A $23.2 million settlement has been reached by the California Department of Insurance and whistleblowers with pharmaceutical company Warner Chilcott to resolve a lawsuit alleging drug marketing fraud in violation of state law. (In 2013, Actavis announced the acquisition of Warner Chilcott creating an $11 billion leading specialty pharmaceutical company with over $3 billion in pro forma sales.) The settlement resolves allegations filed by three former Warner Chilcott employees. The lawsuit alleged that Warner Chilcott executives violated the California Insurance Code False Claims Act, which prohibits anyone from defrauding private insurance companies by using kickbacks or other inducements to procure or steer clients or patients.

The former Warner Chilcott employees alleged the company knowingly used illegal inducements to influence physician decisions, including paying kickbacks and falsifying prior authorization forms to increase the number of prescriptions written for several Warner Chilcott medications. Whistleblowers alleged Warner Chilcott management funneled kickbacks and inducements to physicians under the guise of physician education, often hosting events with little or no education content at high-end hotels and spas-all in an effort to encourage physicians to increase the number of prescriptions written for Warner Chilcott medications.

Of the $23.2 million state settlement, California will receive $11.8 million, which is to be used for enhanced insurance fraud investigation and prevention efforts.

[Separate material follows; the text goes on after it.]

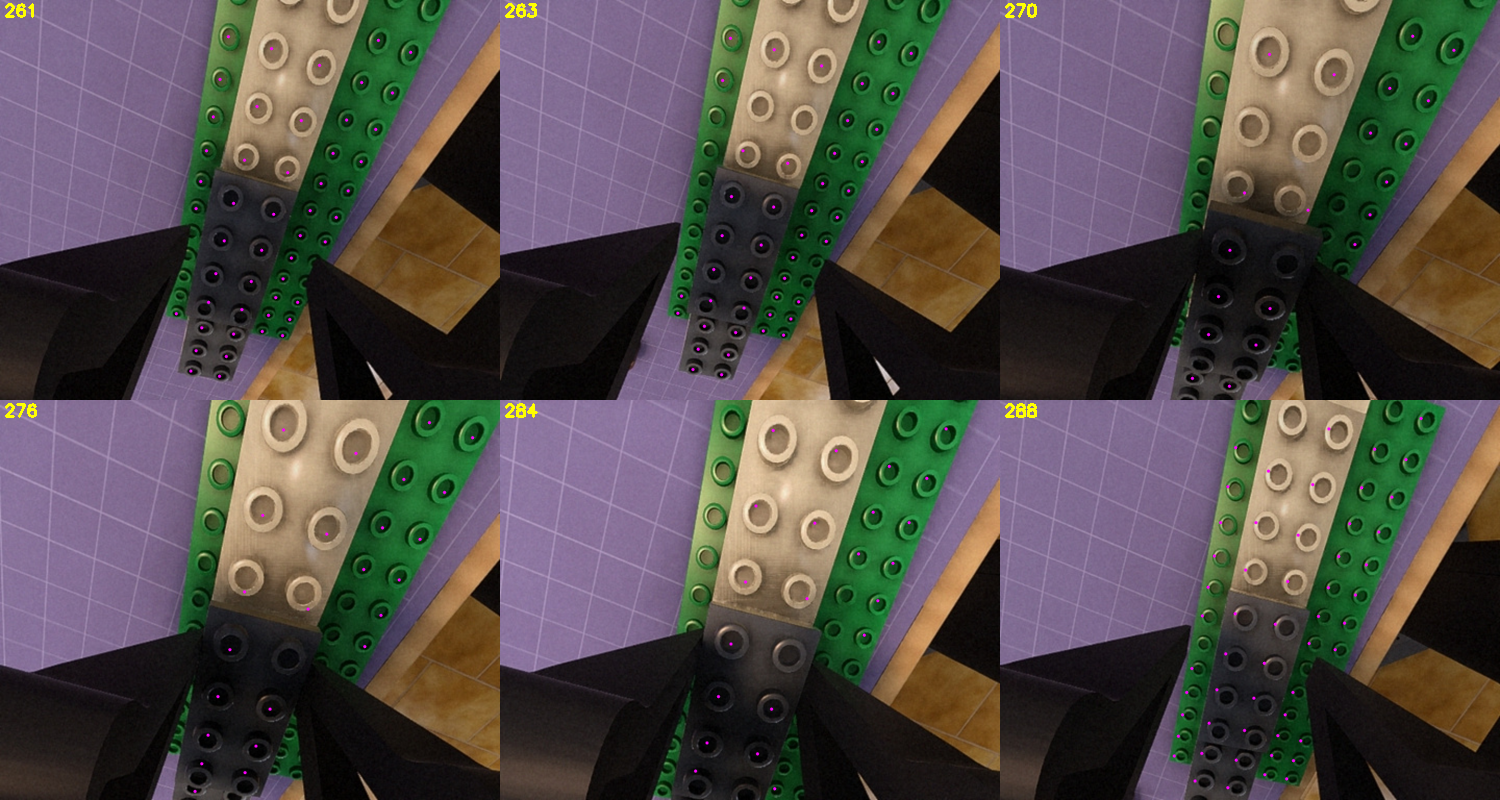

In addition to the allegations of violating California law, a separate lawsuit was filed in federal court in Massachusetts alleging Warner Chilcott violated the Federal False Claims Act. The U.S. Department of Justice announced a settlement of the federal allegations on October 29, in which Warner Chilcott pleaded guilty to healthcare fraud and agreed to pay $125 million to resolve both federal civil and criminal liability for alleged activities that violated the federal anti-kickback and HIPAA statutes, and for false claims submitted to Medicare and Medicaid.